Tech companies should also come up with a better system for reporting child sexual abuse that protects privacy while also protecting children, according to Megan Iorio, counsel at the nonprofit Electronic Privacy Information Center.

“Automatic referral is not that,” she said. “That’s the lesson of Wilson.”

The appeals court took issue with the process followed for flagged images because no one at Google or the National Center for Missing and Exploited Children, an intermediary between tech companies and law enforcement, verified the content of the images before passing the tip along.

Human Review

The lack of human review meant law enforcement couldn’t rely on a special exception to the Fourth Amendment’s warrant requirements for situations where a person’s privacy has already been invaded by a private party’s search, the court found.

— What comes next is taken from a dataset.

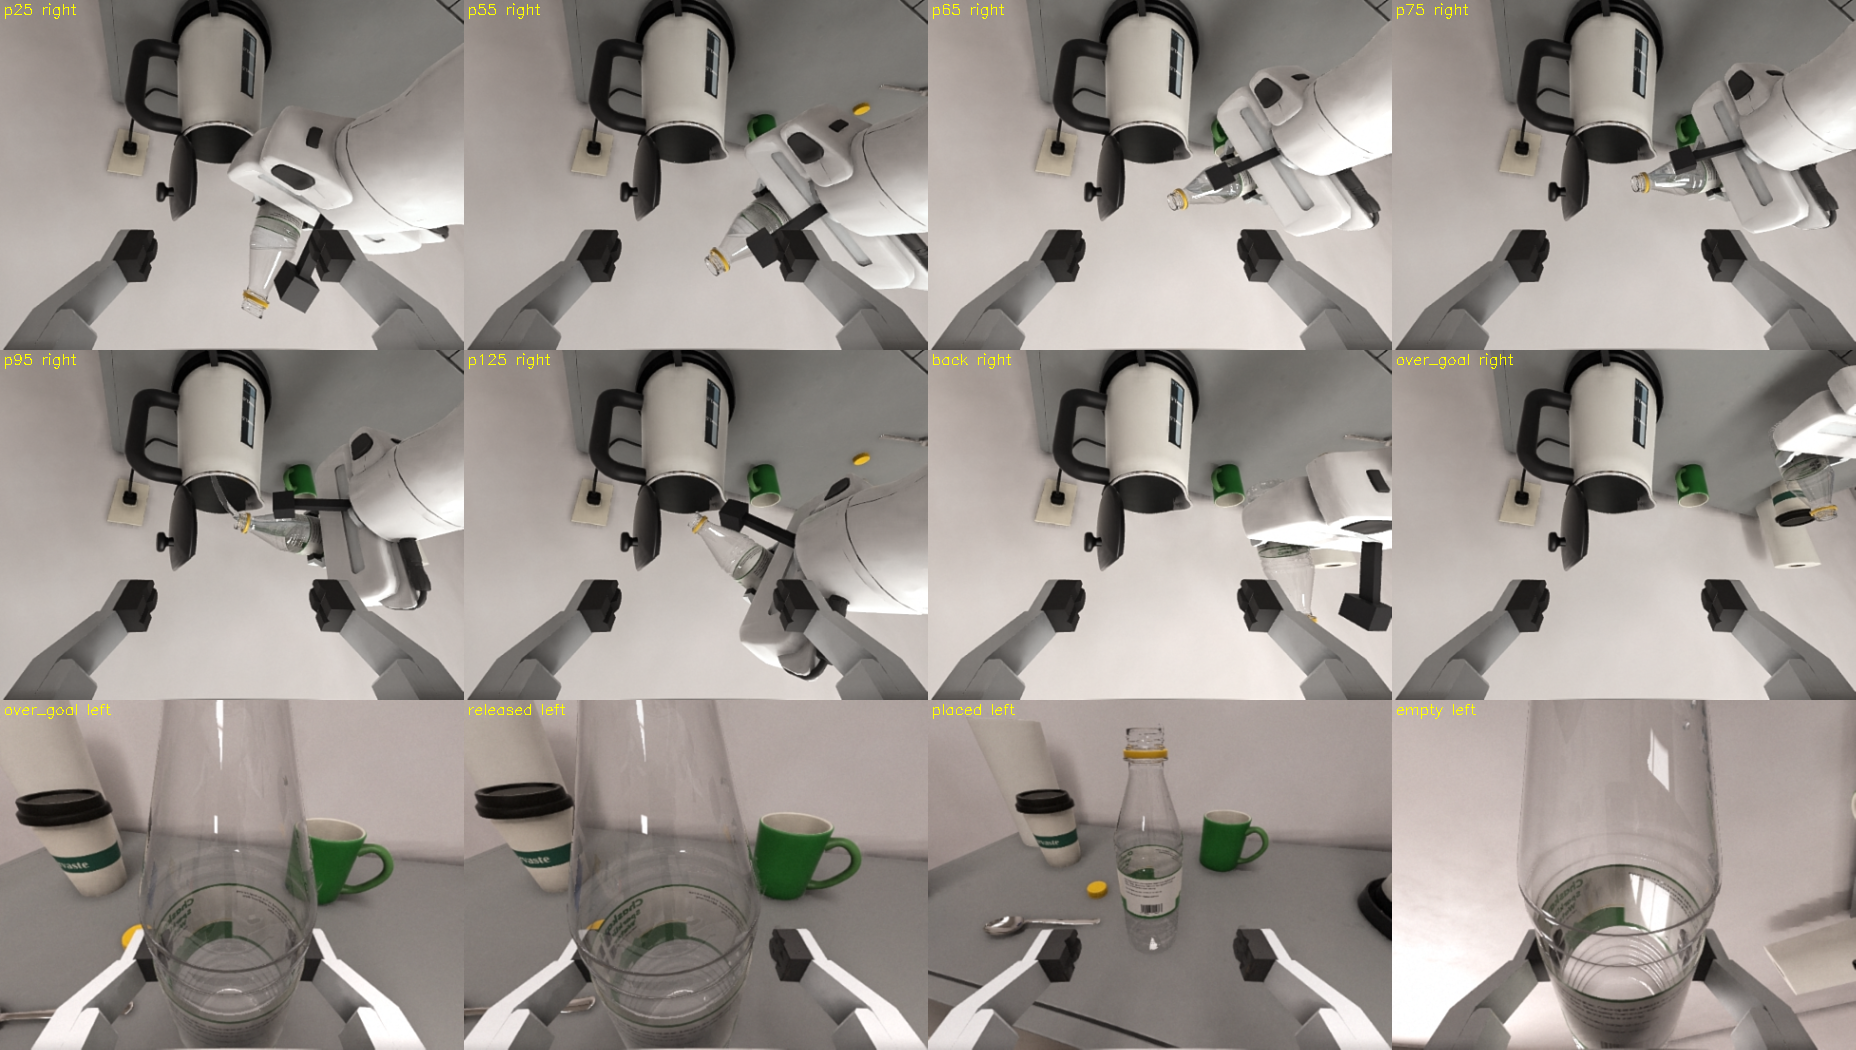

“AI screening alone is not enough in this case to support a warrantless search,” said Susan Hintze, a managing partner at Hintze Law PLLC and former in-house privacy counsel for Microsoft Corp., in an email. “The court based its decision on a volume of precedent that sets a very high bar to meet an exception for a warrantless search.”

Apple Inc. recently delayed plans for a similar system to scan user images for signs of child sex abuse after a backlash from privacy advocates who worry it could lead to tracking for other types of content. Apple intends to include a layer of human review to verify images marked as explicit before a user is reported to law enforcement.

Automation detection relies on a system known as hash matching, which detects duplicates of images previously identified as apparent child pornography.

“A picture speaks a thousand words. A hash match speaks a couple,” said Devin Burstein, a partner at Warren and Burstein who represents Wilson in the federal case. “You learn so much more private information from opening a file and looking at it.”

The case is United States v. Wilson, 9th Cir., No. 18-50440, opinion issued 9/21/21.